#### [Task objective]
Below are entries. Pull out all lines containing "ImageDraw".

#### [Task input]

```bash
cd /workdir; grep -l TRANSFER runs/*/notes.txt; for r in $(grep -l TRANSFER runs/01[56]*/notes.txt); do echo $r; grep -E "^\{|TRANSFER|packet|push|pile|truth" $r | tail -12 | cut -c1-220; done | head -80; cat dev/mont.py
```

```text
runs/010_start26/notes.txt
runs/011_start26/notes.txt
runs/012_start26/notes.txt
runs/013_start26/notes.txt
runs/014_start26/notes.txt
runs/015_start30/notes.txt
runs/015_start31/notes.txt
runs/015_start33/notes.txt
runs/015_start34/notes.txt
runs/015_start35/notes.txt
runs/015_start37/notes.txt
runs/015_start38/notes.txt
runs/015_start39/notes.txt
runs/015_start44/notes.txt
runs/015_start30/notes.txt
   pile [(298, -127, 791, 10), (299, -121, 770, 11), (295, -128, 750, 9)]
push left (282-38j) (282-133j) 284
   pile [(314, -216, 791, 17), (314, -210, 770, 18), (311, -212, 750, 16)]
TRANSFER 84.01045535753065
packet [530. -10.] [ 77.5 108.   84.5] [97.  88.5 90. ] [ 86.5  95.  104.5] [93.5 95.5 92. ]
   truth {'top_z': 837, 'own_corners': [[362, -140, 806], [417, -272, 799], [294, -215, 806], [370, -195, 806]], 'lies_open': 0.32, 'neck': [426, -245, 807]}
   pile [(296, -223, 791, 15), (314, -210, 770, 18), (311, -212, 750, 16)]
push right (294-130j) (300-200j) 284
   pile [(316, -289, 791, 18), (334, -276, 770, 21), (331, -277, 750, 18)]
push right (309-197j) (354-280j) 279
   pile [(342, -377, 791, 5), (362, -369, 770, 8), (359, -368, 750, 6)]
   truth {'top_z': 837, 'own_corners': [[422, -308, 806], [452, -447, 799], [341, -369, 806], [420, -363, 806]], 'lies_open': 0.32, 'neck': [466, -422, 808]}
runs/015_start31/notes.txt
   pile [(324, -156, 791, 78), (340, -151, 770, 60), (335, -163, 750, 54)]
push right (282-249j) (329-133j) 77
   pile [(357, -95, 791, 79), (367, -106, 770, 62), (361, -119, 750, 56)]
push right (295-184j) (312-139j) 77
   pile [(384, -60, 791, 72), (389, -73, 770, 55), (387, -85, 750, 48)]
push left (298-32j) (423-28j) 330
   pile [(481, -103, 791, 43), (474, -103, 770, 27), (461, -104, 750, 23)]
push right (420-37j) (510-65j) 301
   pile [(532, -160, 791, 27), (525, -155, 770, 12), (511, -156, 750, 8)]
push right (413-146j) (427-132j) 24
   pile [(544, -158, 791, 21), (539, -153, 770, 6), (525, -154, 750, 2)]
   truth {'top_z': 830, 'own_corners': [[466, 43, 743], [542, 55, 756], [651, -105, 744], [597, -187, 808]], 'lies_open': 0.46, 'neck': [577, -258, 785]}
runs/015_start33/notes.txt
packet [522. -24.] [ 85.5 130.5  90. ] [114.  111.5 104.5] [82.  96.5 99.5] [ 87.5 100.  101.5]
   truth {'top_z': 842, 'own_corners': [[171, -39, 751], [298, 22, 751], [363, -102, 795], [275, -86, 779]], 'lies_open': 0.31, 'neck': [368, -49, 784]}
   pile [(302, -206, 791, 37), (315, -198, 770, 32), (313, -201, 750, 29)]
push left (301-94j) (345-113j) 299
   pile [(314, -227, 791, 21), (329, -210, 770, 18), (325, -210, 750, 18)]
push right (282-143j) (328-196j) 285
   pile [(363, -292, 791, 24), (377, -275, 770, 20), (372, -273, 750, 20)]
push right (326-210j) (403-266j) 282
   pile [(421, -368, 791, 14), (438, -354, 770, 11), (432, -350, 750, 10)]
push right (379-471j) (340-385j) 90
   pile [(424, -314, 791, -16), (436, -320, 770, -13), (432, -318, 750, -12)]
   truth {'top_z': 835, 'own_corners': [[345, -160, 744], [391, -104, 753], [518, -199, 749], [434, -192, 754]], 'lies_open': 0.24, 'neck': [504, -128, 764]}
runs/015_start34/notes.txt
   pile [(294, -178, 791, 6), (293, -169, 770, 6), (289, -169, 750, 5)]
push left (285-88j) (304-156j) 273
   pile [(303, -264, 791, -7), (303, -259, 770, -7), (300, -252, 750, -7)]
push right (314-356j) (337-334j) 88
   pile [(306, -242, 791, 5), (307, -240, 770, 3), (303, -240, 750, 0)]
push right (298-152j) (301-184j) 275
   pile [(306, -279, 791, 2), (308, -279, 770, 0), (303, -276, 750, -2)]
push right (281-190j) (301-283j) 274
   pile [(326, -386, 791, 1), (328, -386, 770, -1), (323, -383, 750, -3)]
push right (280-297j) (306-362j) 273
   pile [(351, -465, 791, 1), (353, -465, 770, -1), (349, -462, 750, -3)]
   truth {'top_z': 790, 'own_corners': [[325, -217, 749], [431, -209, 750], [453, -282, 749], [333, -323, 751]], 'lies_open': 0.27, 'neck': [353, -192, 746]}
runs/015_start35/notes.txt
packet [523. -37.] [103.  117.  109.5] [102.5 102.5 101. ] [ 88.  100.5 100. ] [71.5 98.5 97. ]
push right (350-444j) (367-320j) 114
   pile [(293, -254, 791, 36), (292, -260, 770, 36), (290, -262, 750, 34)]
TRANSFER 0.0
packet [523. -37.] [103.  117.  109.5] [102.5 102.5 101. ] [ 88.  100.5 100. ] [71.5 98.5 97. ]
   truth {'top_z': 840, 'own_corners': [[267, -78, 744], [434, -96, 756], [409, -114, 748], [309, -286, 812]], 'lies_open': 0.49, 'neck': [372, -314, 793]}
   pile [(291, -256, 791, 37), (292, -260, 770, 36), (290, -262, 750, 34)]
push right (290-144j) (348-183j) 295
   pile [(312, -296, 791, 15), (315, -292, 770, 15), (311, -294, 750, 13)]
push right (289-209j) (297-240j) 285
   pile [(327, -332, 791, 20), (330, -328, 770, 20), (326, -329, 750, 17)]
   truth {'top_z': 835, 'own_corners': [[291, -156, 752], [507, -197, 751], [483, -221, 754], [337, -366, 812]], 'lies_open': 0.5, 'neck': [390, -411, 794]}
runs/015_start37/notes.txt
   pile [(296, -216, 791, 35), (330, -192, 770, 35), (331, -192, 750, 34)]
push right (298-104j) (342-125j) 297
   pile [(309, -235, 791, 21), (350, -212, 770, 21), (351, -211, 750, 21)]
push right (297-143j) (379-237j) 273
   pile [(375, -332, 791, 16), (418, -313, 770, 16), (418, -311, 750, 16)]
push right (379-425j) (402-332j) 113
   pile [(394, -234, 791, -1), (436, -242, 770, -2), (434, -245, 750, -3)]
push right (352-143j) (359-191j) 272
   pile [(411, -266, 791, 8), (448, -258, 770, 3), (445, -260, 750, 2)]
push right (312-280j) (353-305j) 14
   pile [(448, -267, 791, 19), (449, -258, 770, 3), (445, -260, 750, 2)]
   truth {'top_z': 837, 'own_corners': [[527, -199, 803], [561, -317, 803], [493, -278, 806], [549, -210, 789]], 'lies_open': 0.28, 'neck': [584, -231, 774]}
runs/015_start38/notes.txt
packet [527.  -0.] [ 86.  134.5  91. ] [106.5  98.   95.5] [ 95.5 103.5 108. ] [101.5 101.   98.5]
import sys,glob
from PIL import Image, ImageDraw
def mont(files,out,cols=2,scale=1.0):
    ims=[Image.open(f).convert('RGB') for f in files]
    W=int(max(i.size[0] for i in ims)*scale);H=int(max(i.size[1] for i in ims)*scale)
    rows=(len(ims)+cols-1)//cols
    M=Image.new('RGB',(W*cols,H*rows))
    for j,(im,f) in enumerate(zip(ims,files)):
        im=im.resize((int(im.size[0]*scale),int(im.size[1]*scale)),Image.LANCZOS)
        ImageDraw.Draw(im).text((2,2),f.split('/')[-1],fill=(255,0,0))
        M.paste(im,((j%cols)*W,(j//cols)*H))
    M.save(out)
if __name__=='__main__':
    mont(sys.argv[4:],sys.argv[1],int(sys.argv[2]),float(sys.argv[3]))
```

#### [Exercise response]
from PIL import Image, ImageDraw
        ImageDraw.Draw(im).text((2,2),f.split('/')[-1],fill=(255,0,0))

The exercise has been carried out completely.